Zakat Kaltim Baru Rp20,6 Miliar, Baznas: Potensinya Jauh Lebih Besar!

Wakil Ketua III Badan Amil Zakat Nasional, Badrus Syamsi.

GSNews.id – Realisasi penghimpunan zakat di Kalimantan Timur (Kaltim) sepanjang 2025 tercatat Rp20,6 miliar hingga akhir Desember. Angka ini dinilai belum mencerminkan potensi sesungguhnya, terutama jika melihat besarnya sektor pertambangan dan perkebunan di daerah.

Penyaluran Lebih Besar dari Penghimpunan

Wakil Ketua III Badan Amil Zakat Nasional, Badrus Syamsi, menjelaskan total penyaluran zakat tahun 2025 mencapai sekitar Rp23 miliar. Nilai itu lebih tinggi karena adanya sisa saldo 2024 yang ikut dialokasikan untuk program berjalan.

“Penghimpunan 2025 sekitar Rp20,6 miliar, sementara penyaluran Rp23 miliar karena ada saldo tahun sebelumnya,” ujarnya di Gedung E DPRD Kaltim, Rabu (18/2/2026).

Menurutnya, dana tersebut masih jauh dari cukup untuk menjangkau kebutuhan mustahik di seluruh wilayah Kaltim.

Terbagi ke 10 Daerah, Alokasi Menyusut

Badrus memaparkan, dana zakat yang terkumpul harus dibagi ke 10 kabupaten/kota. Jika dirata-ratakan, tiap daerah hanya menerima sekitar Rp2 miliar per tahun.

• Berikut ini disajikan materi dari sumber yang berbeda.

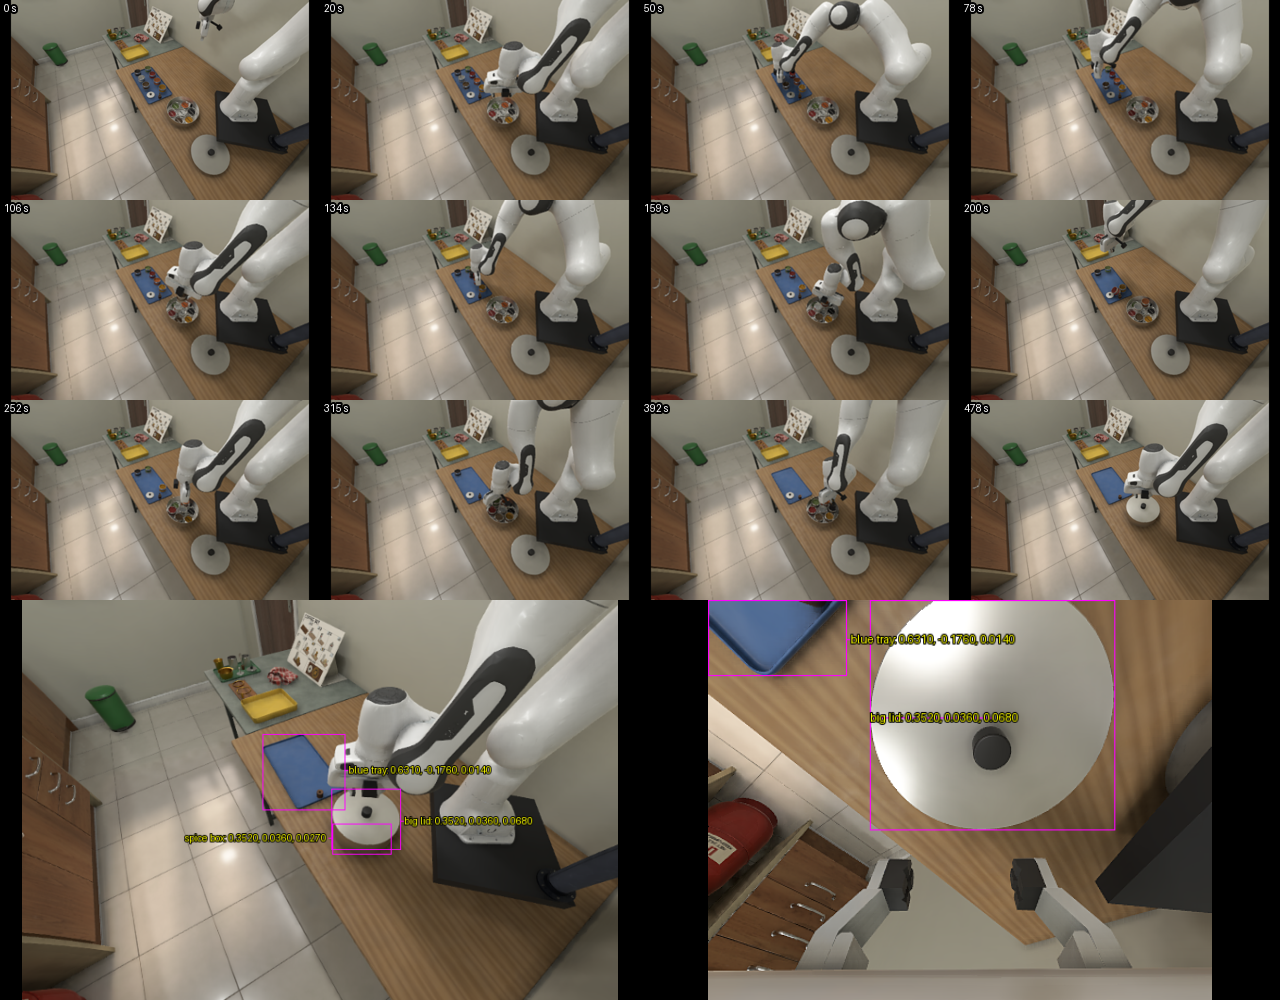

Jumlah itu dinilai relatif kecil dibanding kebutuhan riil masyarakat penerima manfaat. Berdasarkan data Badan Pusat Statistik, tingkat kemiskinan di Kaltim masih berada di kisaran ratusan ribu jiwa, sehingga dukungan dana sosial keagamaan tetap dibutuhkan untuk membantu kelompok rentan.

Secara nasional, Badan Amil Zakat Nasional juga mencatat potensi zakat Indonesia mencapai ratusan triliun rupiah per tahun, namun realisasi penghimpunannya belum maksimal. Kondisi ini dinilai selaras dengan tantangan di daerah.

Dorong Perusahaan Salurkan Lewat Baznas

Baznas Kaltim pun mengajak perusahaan tambang dan perkebunan agar menyalurkan zakat maupun dana tanggung jawab sosial perusahaan (CSR) melalui lembaga resmi supaya pengelolaannya lebih terarah dan terprogram.

Hingga kini, belum ada perusahaan tambang besar yang menyalurkan zakat secara langsung melalui Baznas Kaltim.
Badrus menegaskan, zakat memiliki ketentuan syariah serta mekanisme audit tersendiri. Sementara CSR lebih fleksibel, namun tetap bisa disinergikan untuk memperluas dampak sosial.

Ia juga mendorong adanya penguatan regulasi daerah, baik melalui peraturan gubernur maupun perda, agar tata kelola dana sosial keagamaan semakin jelas dan terkoordinasi.